Asian carp prevention gets tech savvy

by Jeff Helsdon | July 30, 2018

asian carp - asian capThe Asian Carp Regional Coordinating Committee (ACRCC) is casting a wide net when it comes to the methods it will use in its 2018 plan to prevent Asian carp from entering the Great Lakes.

Further work will be done to secure other possible paths for Asian carp between the Mississippi watershed and Lake Erie. The use of underwater acoustics to repel fish will also be explored further.

Sandra Morrison, a staff scientist with the United States Geological Survey said, “In 2018, we are conducting pond trials at the USGS CERC (Columbia Environmental Research Center) to test new acoustic stimuli that have not previously been tested. These new sounds will then be tested in the Wabash River on wild fish. Two large-scale field applications of acoustic deterrents are also new for 2018. We will assist the (U.S.) Fish and Wildlife Service with the evaluation of a proprietary system in Kentucky, and start planning for the implementation of an acoustic deterrent system at Lock and Dam 19 on the Mississippi River.”

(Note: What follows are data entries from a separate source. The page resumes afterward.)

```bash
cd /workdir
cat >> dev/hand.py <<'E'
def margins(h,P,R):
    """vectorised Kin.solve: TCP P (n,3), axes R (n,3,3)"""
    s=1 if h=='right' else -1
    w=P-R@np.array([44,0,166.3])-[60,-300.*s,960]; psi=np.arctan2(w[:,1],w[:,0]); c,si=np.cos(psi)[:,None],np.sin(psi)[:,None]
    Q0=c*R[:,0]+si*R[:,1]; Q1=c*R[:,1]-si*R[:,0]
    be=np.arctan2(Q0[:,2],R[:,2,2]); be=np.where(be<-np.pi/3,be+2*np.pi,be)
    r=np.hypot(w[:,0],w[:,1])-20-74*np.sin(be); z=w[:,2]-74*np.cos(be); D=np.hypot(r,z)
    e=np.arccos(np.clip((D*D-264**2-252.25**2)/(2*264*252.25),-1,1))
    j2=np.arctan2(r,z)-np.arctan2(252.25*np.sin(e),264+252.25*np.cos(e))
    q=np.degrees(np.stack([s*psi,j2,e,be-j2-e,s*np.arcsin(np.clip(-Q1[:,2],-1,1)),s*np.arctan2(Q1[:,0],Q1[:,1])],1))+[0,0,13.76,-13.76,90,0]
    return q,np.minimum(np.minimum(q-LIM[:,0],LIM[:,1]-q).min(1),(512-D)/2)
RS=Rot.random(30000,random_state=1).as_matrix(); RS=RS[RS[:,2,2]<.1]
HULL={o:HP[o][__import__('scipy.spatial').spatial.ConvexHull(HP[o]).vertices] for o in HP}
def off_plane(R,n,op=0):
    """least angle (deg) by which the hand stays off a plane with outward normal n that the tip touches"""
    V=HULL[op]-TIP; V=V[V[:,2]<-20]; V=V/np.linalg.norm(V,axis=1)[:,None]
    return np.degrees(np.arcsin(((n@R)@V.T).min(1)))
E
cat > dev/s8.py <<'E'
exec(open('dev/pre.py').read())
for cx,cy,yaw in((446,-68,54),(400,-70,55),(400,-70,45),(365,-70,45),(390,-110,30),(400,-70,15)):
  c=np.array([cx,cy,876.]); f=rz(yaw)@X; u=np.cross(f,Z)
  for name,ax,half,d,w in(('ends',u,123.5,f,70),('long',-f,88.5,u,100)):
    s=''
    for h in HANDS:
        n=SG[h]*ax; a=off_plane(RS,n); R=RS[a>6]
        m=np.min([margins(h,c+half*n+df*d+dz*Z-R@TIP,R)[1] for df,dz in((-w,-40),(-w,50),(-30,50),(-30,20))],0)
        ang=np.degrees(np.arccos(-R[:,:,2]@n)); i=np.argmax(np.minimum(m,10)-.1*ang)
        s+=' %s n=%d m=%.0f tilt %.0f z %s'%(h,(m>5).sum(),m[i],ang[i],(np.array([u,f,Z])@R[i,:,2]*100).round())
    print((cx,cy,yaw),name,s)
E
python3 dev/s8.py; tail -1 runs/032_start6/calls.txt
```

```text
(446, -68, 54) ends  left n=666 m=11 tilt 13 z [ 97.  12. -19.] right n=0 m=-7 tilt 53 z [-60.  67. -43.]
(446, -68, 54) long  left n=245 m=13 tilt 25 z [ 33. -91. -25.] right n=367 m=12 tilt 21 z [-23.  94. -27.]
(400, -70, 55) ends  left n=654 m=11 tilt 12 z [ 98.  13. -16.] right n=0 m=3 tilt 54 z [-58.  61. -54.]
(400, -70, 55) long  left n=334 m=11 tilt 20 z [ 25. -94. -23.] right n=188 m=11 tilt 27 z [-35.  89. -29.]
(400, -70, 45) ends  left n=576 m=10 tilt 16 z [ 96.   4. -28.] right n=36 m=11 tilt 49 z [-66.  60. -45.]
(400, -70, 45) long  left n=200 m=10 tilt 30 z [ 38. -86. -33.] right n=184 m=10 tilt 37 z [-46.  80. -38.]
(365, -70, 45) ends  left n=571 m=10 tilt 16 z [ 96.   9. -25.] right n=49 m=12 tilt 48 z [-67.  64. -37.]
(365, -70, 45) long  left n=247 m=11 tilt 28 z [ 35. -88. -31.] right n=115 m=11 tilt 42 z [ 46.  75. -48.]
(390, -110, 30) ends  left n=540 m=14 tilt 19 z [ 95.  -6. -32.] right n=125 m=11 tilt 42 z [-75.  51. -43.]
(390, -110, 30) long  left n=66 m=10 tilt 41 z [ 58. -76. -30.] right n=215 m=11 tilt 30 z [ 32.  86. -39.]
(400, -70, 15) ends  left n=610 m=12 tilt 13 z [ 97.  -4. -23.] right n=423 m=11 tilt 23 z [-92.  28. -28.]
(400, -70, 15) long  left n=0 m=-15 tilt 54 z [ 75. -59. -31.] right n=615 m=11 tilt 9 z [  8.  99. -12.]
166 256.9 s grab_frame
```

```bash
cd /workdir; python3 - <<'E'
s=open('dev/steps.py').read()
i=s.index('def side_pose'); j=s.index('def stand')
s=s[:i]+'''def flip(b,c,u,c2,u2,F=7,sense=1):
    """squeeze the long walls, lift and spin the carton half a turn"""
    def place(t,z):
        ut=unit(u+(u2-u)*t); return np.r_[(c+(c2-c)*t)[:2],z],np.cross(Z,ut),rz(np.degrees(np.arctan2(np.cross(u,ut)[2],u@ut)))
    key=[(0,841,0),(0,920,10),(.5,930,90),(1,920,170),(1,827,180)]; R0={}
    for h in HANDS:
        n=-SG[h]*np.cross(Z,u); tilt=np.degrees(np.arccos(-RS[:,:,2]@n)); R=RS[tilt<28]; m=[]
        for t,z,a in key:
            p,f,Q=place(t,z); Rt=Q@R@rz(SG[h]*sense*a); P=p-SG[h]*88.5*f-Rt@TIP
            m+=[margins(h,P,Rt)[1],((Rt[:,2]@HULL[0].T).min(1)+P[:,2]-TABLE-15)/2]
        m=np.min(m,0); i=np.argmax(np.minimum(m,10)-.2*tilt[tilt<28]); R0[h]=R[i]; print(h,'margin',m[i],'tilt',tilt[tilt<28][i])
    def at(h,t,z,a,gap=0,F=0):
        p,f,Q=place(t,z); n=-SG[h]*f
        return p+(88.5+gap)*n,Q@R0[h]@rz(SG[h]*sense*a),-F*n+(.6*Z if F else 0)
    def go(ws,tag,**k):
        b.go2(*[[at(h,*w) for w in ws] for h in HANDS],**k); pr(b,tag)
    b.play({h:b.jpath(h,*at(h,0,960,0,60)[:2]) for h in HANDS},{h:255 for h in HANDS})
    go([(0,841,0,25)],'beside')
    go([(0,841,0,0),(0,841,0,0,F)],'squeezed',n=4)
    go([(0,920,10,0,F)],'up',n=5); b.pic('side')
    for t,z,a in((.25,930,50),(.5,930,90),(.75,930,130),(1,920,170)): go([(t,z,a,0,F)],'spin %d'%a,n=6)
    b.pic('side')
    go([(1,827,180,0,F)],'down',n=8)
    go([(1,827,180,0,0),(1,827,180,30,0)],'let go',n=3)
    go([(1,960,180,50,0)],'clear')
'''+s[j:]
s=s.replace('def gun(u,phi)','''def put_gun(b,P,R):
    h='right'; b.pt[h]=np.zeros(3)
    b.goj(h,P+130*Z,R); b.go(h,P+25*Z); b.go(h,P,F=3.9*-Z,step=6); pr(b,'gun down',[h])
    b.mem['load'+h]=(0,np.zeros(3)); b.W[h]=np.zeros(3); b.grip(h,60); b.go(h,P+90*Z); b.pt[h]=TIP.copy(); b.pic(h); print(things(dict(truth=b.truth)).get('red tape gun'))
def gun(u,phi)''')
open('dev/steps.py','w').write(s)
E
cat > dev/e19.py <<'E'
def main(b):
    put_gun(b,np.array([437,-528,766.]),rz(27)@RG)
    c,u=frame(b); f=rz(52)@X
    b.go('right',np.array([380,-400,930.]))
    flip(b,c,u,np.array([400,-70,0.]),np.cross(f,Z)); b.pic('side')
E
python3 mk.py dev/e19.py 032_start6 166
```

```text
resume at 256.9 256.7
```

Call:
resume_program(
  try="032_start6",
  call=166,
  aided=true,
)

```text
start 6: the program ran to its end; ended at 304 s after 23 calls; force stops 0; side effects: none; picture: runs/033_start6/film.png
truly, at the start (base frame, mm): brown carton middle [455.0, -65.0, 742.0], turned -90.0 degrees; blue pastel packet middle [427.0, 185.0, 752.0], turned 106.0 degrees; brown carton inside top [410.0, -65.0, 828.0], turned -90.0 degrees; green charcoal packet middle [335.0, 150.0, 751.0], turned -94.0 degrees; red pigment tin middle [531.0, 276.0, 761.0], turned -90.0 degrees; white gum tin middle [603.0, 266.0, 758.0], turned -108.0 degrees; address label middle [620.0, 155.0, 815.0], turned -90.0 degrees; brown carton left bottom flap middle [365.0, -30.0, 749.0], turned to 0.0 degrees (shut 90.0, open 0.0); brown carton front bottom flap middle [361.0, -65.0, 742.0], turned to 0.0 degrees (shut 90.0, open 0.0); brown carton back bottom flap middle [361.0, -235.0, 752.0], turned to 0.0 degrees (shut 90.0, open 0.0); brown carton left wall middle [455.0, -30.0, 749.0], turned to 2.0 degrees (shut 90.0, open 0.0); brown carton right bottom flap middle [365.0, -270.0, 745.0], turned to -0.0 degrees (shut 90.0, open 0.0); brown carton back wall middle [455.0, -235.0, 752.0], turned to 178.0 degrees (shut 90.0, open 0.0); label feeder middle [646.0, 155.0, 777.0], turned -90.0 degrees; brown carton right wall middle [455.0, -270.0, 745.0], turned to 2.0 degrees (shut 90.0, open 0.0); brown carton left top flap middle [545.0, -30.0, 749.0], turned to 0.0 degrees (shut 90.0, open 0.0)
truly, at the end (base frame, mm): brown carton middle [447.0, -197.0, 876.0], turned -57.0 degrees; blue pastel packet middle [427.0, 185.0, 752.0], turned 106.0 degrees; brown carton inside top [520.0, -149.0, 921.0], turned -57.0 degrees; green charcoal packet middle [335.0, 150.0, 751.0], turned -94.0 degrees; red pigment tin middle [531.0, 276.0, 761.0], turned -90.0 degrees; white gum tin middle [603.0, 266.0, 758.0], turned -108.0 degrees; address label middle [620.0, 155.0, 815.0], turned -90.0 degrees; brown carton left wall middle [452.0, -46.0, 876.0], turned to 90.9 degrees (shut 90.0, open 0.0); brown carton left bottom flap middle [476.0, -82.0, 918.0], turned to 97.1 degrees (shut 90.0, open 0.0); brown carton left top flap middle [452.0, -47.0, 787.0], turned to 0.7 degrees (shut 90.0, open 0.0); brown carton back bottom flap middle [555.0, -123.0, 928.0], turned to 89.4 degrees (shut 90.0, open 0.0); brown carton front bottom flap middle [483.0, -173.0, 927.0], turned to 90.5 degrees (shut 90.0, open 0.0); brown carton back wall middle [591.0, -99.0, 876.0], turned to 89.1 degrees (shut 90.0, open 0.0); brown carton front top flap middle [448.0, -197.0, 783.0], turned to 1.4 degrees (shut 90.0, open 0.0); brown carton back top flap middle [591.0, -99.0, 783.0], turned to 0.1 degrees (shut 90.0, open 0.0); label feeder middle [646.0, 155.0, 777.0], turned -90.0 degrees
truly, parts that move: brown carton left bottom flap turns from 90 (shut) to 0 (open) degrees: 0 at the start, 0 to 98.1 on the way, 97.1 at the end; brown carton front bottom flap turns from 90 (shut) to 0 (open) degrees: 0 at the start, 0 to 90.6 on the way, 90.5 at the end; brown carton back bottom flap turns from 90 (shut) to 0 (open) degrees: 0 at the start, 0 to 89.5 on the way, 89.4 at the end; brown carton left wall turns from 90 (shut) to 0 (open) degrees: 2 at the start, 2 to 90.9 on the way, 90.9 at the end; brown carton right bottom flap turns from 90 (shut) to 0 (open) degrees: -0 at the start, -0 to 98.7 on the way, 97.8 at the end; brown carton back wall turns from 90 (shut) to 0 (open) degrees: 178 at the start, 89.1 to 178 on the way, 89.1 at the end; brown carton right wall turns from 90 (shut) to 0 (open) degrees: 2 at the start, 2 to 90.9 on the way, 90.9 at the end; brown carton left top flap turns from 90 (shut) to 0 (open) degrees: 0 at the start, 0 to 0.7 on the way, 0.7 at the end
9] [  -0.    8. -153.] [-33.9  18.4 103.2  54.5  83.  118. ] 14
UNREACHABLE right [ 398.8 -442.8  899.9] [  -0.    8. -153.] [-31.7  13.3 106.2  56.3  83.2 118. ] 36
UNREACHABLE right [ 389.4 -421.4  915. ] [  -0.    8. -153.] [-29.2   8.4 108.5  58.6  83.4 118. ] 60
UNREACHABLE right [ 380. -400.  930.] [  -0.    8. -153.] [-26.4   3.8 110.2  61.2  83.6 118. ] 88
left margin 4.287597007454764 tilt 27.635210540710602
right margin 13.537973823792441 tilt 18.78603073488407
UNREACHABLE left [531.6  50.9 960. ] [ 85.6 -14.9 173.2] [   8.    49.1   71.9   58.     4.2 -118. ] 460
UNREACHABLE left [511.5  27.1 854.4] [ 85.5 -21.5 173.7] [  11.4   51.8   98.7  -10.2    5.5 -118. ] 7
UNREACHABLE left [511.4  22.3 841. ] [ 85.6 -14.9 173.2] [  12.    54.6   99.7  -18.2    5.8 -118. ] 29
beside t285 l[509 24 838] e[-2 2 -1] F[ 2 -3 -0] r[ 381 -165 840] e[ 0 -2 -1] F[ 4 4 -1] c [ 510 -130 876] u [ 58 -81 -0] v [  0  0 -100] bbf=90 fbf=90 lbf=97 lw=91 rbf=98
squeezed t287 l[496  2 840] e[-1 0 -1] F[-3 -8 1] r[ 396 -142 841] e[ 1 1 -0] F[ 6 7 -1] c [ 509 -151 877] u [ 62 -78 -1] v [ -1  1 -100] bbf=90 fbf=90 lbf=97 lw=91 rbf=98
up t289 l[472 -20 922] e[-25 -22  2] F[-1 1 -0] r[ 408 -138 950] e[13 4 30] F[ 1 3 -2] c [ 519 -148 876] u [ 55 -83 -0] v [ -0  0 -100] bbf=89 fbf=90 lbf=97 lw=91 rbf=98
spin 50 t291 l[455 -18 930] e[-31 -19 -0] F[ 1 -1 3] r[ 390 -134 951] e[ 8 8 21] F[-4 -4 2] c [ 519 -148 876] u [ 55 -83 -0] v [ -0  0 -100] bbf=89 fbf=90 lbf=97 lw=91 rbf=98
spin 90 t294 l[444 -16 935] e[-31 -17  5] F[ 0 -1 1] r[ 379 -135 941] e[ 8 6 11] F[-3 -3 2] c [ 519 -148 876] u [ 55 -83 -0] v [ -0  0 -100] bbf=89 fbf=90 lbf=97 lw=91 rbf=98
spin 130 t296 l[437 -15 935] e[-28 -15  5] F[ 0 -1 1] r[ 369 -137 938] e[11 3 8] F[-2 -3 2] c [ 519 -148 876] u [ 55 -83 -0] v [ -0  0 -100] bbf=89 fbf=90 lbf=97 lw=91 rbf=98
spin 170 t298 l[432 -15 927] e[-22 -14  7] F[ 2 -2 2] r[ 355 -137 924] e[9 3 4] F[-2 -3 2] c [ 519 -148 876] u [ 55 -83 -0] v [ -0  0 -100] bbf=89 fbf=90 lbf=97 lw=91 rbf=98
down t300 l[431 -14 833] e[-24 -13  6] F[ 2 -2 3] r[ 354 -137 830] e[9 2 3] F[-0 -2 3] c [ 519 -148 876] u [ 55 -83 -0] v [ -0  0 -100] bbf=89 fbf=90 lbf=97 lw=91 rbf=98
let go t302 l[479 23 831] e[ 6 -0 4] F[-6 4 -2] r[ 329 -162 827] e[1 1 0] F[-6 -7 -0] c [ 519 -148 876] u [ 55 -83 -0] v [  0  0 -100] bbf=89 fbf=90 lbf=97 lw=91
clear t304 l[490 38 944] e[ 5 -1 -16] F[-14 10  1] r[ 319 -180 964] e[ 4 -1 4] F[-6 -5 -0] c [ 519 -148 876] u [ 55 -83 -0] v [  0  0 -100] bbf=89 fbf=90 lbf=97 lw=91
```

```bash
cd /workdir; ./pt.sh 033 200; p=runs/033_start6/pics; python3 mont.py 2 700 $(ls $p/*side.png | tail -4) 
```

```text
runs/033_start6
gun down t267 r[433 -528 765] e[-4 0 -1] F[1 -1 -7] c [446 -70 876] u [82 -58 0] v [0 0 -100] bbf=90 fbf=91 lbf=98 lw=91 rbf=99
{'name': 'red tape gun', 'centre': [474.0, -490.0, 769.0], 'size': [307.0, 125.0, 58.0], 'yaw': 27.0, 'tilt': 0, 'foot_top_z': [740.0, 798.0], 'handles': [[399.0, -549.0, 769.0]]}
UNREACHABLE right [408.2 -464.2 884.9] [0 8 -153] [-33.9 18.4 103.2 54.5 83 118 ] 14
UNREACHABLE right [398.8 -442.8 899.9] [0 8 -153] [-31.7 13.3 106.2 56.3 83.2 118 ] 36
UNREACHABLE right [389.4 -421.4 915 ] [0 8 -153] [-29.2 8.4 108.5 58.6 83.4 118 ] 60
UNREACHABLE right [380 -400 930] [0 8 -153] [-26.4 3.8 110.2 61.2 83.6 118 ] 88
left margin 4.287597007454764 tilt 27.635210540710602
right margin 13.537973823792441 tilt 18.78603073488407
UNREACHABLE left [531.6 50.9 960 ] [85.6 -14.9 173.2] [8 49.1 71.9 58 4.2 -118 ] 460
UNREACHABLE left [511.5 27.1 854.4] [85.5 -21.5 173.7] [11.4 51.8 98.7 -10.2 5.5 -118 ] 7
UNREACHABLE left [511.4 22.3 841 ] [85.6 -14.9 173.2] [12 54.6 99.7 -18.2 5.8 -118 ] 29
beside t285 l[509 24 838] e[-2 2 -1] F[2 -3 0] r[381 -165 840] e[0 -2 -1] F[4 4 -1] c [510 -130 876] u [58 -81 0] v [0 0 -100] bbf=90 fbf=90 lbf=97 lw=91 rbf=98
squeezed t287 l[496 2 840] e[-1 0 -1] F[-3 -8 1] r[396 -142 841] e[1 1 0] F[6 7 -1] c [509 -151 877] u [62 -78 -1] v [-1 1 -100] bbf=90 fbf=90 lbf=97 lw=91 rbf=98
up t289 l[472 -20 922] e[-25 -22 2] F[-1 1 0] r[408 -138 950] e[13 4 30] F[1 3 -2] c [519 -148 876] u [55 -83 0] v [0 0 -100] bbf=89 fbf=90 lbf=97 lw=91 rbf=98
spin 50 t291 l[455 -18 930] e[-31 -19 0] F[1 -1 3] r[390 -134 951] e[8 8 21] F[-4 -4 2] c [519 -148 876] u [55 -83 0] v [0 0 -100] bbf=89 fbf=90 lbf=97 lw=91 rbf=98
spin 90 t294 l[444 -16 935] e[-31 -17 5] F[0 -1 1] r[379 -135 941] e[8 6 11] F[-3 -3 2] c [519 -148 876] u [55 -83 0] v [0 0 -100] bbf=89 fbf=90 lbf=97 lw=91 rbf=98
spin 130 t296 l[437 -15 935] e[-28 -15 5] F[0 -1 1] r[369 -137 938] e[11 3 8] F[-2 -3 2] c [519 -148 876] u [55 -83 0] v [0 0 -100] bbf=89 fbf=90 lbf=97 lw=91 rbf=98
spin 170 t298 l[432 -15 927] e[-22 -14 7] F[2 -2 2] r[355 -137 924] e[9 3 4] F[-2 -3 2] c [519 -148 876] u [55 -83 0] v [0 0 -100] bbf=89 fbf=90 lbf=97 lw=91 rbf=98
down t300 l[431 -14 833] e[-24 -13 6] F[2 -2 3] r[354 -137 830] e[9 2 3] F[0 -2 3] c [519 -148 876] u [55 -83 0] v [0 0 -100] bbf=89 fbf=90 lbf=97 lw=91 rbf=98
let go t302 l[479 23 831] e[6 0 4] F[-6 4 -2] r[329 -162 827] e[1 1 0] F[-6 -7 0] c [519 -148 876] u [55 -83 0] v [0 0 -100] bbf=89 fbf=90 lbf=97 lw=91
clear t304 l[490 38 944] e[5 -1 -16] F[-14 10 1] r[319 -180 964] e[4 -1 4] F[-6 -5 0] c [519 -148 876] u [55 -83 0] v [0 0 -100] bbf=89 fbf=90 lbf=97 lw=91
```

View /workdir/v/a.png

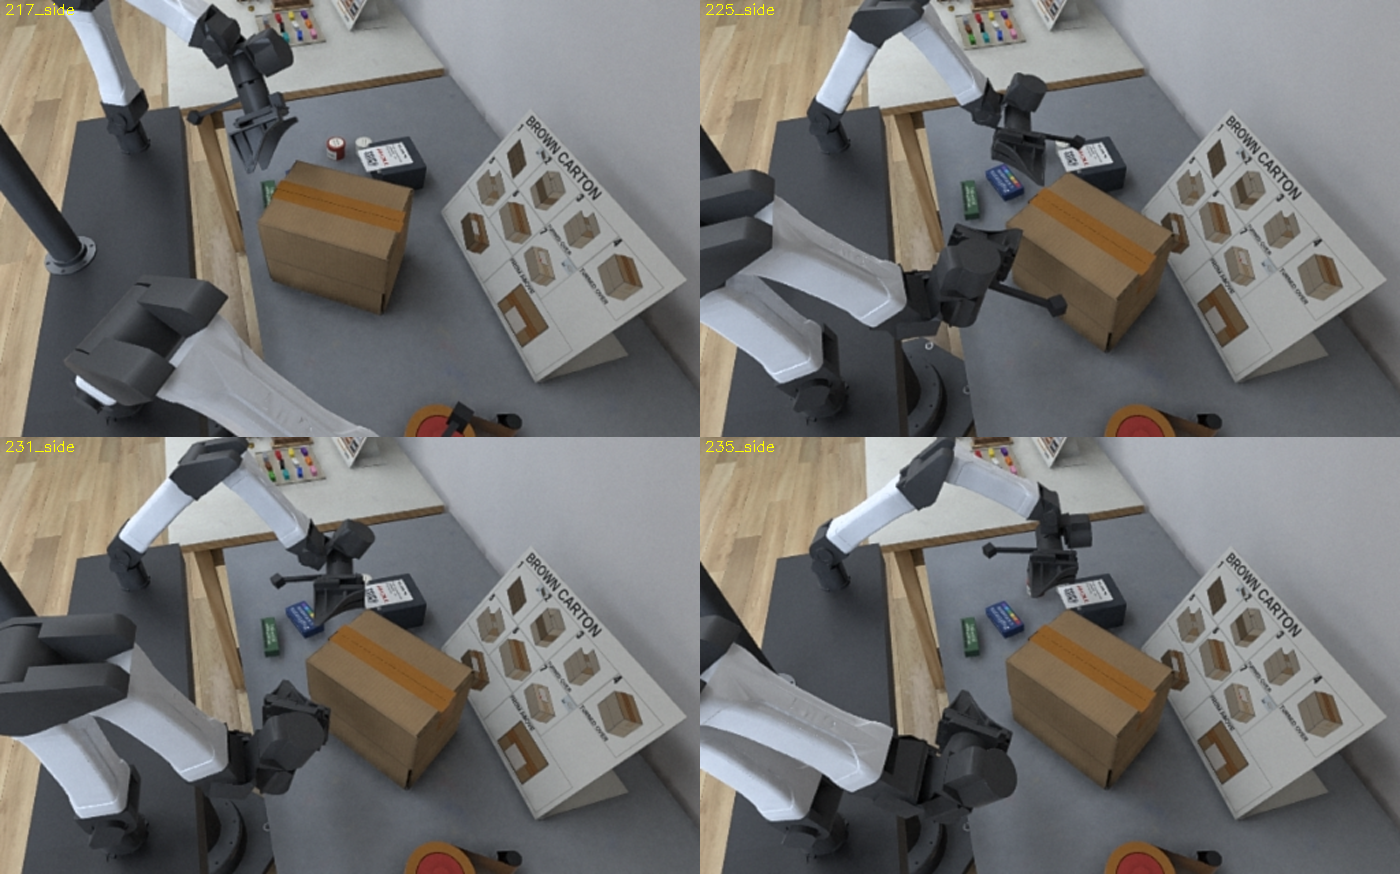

Antimycin, a control agent delivered through micro-particle bait that silver and bighead carp will consume but native fish won’t, was tried in a limited field trial in 2017. Larger-scale trials will take place this year.

“We plan to conduct a larger field trial in 2018 in a location invaded by silver carp and bighead carp but with diverse native fish population still present. The 2018 trial will incorporate lessons learned from the first field trial with a research objective of improving the efficacy of this tool to remove silver carp and bighead carp,” Morrison said. “The 2018 field trial is also important in that it will allow us to collect data and information on the risk to native aquatic animals present during micro-particle application.”

Work on technologies used against grass carp will also be increased in response to the heightened threat to Lake Erie.

The 2018 plan is the foundation for the work of the ACRCC partnership — a collaboration of 27 U.S. and Canadian federal, state, provincial, and local agencies and organizations.